Coral calcification rate is positively related to the % contributions of wax esters and FFAs and negatively related to the % contributions of sterols and unusual fatty derivatives to lipids (Fig. 7). Coral genotype G7 has a different lipid composition compared to the other corals and if we remove this genotype from the dataset then significant relationships are only observed between calcification rate and % sterols and % wax esters. Lipids are important in coral biomineralisation as they can serve as an energy source to support the metabolic costs of calcification and may also be involved in the control of CaCO3 precipitation, e.g. via Ca2+ binding (Isa and Okazaki 1987; Reggi et al. 2016). The exact roles of lipids in biomineralisation are unknown. Wax esters provide lipid storage in zooplankton (Lee et al. 2006), as well as in corals (Grottoli et al. 2004), and we hypothesise that high concentrations of these lipids in the coral tissues may support rapid calcification. Sterols are observed in the skeletal organic material (Farre et al. 2010) and a reduction in their contribution to tissue lipids at high calcification rates may reflect their consumption in biomineralisation.

It is unclear if the altered lipid compositions in coral G7 act to increase the calcification rate of this genotype or reflect other influences. FFAs and sterols, combined with PUFAs, represent the majority of membrane lipids (Boutry et al. 1979; Wada 1994; Yamashiro 1999; Tchernov et al. 2004; Sharma 2006; Hambleton et al. 2019) and act as important regulators of both coral metabolism and stress resistance (Ward 1995; Hulbert 2003). Although the most rapidly calcifying coral, genotype G7 exhibited pronounced abnormalities in skeletal morphology in response to reduced seawater pCO2 (Allison et al. 2022), suggesting this coral may have a low stress resilience. Further work is required to define the roles of lipids in calcification and in susceptibility to climate change.
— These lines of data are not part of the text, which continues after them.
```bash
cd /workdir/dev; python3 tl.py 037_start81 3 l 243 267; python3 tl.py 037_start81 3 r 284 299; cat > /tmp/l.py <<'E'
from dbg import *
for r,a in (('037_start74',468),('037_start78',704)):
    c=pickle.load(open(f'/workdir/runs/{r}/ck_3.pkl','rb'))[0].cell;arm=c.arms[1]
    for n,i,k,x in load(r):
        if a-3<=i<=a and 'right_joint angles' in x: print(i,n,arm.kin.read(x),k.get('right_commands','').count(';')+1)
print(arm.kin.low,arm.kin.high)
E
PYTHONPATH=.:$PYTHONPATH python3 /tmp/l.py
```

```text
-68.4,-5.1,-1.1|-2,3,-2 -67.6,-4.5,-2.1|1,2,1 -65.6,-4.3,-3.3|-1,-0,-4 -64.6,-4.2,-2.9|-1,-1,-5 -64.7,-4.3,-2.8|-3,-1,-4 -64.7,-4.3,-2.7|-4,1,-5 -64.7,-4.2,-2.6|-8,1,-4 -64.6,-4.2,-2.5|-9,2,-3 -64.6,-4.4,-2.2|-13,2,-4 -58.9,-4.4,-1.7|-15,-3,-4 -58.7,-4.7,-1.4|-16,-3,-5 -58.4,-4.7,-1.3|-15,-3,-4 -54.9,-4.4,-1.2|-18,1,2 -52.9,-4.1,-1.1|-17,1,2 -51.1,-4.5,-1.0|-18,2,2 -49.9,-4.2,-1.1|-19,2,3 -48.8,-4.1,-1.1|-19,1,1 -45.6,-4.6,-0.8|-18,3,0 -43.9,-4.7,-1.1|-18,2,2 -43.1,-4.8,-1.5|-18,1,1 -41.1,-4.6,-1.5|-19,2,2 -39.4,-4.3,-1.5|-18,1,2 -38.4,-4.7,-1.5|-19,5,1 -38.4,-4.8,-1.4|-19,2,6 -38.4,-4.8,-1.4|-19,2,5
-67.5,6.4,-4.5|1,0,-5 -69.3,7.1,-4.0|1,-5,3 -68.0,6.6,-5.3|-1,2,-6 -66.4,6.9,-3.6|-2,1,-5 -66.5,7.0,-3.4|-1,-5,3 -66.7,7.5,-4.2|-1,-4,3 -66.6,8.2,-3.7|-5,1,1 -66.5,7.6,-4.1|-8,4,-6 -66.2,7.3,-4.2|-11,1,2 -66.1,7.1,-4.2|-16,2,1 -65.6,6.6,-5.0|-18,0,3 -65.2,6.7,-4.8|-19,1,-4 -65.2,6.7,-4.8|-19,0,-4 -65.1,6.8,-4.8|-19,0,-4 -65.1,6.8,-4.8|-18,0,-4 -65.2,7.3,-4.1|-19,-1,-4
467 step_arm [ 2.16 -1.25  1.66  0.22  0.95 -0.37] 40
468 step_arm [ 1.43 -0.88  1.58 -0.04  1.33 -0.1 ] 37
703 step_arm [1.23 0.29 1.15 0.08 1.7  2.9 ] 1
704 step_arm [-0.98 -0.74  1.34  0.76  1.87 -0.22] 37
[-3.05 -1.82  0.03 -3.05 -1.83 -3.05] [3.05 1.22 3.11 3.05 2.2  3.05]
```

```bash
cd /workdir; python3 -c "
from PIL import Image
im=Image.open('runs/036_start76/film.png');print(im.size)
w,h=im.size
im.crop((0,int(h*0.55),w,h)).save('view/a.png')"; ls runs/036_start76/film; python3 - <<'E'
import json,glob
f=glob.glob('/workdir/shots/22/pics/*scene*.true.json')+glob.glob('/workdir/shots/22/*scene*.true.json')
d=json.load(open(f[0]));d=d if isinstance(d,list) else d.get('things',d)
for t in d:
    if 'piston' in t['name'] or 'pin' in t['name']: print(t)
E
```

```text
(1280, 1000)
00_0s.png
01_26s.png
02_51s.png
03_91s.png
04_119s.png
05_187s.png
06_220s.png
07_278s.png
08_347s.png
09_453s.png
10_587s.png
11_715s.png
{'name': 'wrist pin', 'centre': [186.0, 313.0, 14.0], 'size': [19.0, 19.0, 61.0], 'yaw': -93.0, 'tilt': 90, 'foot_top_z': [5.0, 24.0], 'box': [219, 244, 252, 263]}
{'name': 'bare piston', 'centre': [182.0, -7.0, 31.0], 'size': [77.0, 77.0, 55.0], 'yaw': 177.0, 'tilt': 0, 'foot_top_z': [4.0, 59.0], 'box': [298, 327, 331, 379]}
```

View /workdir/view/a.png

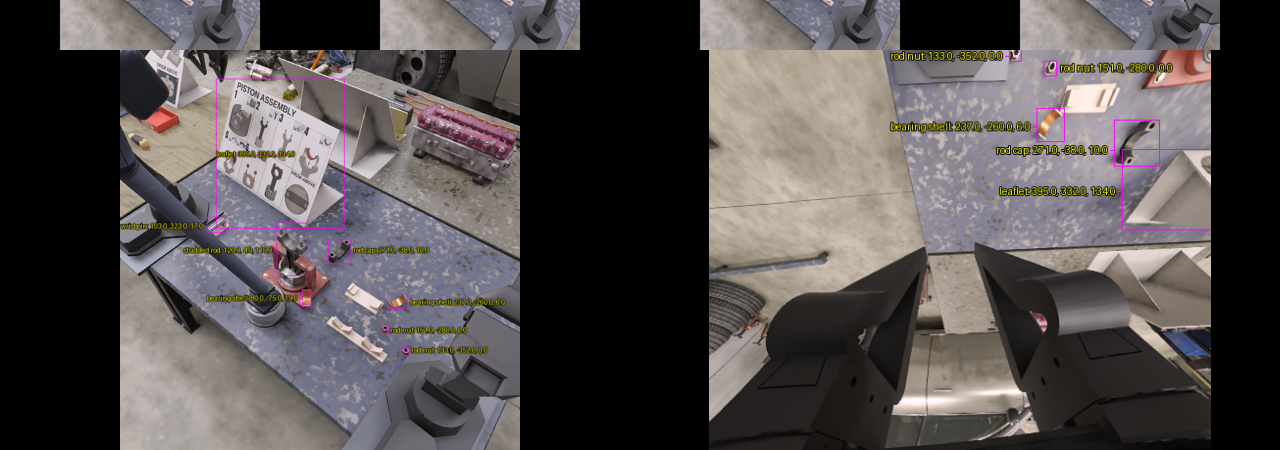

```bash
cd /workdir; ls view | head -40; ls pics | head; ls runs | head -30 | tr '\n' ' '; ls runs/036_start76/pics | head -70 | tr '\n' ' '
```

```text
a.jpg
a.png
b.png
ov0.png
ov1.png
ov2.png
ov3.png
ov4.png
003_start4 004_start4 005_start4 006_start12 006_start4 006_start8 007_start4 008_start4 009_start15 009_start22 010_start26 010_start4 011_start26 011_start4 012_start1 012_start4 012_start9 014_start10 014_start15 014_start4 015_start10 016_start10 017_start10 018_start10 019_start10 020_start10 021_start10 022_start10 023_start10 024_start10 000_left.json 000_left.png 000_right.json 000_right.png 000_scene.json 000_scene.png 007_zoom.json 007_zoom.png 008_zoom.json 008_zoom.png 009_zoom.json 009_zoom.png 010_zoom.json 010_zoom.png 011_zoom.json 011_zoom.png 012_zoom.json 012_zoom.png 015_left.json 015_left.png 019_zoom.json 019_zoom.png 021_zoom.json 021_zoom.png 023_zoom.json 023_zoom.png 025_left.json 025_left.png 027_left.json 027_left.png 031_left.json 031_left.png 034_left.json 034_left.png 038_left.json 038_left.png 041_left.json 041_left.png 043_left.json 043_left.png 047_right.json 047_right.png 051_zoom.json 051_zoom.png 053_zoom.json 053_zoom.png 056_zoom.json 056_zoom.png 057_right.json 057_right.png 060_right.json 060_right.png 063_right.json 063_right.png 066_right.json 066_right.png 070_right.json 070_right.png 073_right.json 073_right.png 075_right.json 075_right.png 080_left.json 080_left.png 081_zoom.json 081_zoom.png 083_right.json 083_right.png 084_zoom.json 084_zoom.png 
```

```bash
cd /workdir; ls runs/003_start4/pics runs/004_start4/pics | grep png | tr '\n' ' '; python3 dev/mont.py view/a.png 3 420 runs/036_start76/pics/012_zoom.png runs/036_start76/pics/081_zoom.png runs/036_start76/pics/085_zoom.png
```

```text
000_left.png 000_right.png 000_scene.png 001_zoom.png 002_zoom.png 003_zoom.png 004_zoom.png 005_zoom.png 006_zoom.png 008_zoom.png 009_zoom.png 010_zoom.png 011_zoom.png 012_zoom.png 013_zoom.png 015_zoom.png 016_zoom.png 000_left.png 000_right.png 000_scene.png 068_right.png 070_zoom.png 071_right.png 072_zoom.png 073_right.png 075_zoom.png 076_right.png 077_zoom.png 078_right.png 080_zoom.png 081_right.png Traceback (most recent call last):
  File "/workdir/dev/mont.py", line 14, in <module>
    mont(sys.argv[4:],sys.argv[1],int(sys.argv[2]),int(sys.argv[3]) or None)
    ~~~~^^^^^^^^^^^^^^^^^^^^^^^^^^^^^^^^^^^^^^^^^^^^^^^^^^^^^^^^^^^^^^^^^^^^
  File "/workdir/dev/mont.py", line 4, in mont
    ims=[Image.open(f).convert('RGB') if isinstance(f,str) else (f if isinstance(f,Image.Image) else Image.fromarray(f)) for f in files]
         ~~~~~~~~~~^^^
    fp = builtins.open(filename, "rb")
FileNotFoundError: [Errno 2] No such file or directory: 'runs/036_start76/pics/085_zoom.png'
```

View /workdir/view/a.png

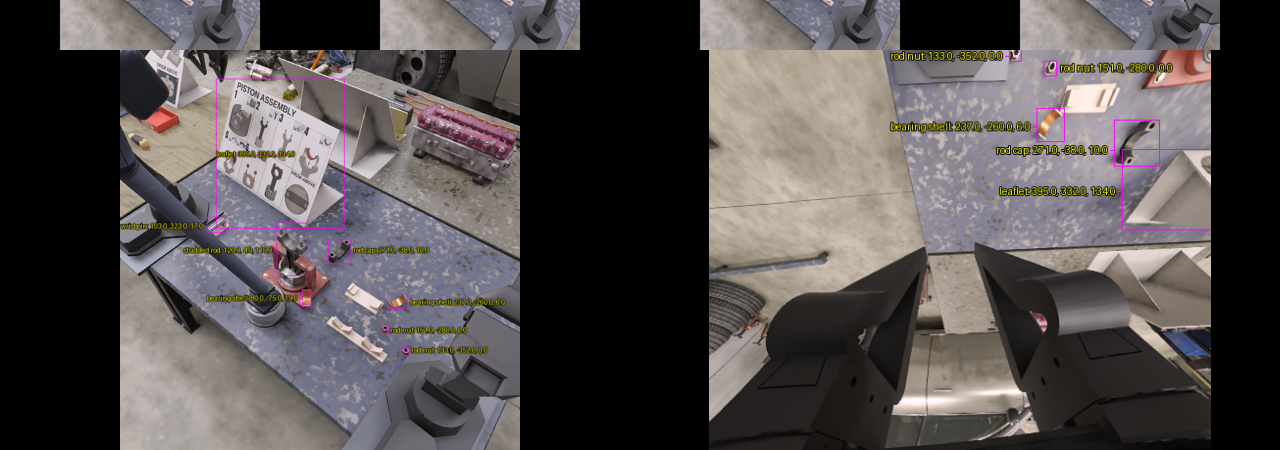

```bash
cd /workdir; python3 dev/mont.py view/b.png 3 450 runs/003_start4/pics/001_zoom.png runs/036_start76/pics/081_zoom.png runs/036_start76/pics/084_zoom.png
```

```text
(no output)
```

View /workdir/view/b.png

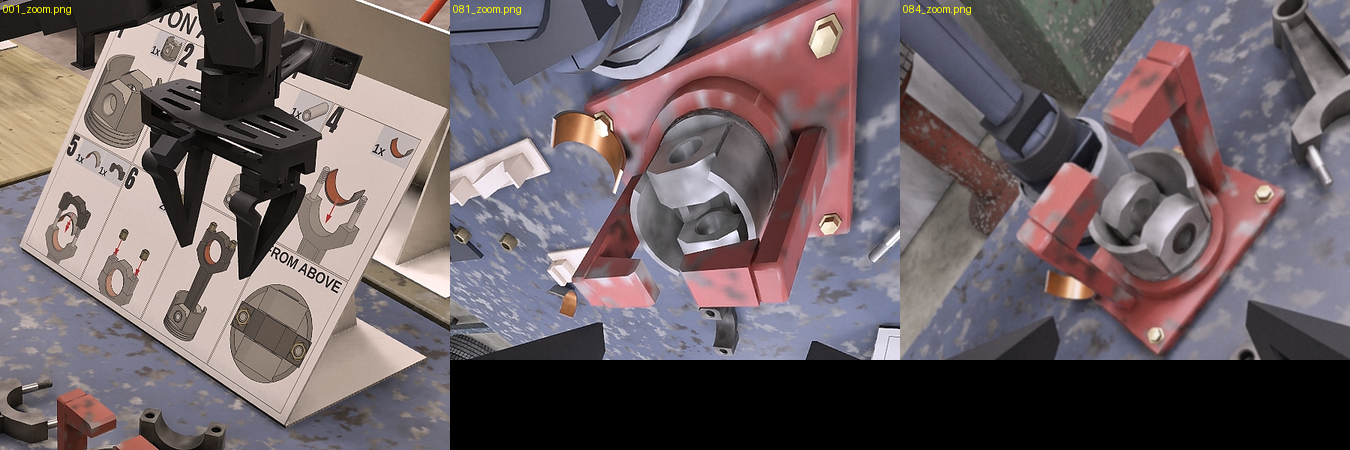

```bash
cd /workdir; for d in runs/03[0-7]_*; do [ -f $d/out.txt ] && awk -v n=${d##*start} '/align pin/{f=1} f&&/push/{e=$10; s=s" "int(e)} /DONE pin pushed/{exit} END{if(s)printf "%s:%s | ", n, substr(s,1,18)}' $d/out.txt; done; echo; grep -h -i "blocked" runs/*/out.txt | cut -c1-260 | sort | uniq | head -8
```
Relevance to a changing climate

Massive tropical corals, such as Porites spp. are important reef-builders and support rich and diverse ecosystems across the Indo-Pacific region. Whilst calcifying marine organisms are increasingly vulnerable to rising sea surface temperatures and ocean acidification, some studies have shown that massive poritid corals may be less sensitive to these changes than other coral species (Gleason 1993; Baird and Marshall 2002; van Woesik et al. 2011; Fabricius et al. 2011; Crook et al. 2012). High coral energy reserves and changes in the dominant Symbiodiniaceae endosymbiont were found to allow rapid acclimation of the Porites divaricata Caribbean coral to experimentally elevated seawater temperatures, whilst low energy reserves and a relatively static Symbiodiniaceae composition increased the susceptibility of Porites astreoides to bleaching, thus affecting coral health (Grottoli et al. 2014). Some effects on lipid composition are observed with increasing seawater temperature in the present study. The largest changes in lipid composition are observed between Porites spp. genotypes, regardless of treatment. The corals exhibited a broad range of calcification rates in this study (Cole et al. 2018), and some of these variations are correlated with calcification rate suggesting potential roles of lipids in biomineralisation.

Overall, our findings illustrate that the largest changes in lipid compositions are observed between massive Porites spp. genotypes rather than between temperature or seawater pCO2 treatments. However, interesting differences in saturated and unsaturated fatty acid compositions between temperature treatments are also found. Large variations in calcification rate can be observed between coral genotypes and these can exceed calcification variations in response to ocean acidification within coral genotypes (Cole et al. 2018). Further work is required to determine if rapidly calcifying corals are more or less resilient to environmental changes and to identify how this relates to the lipid profiles of individual corals.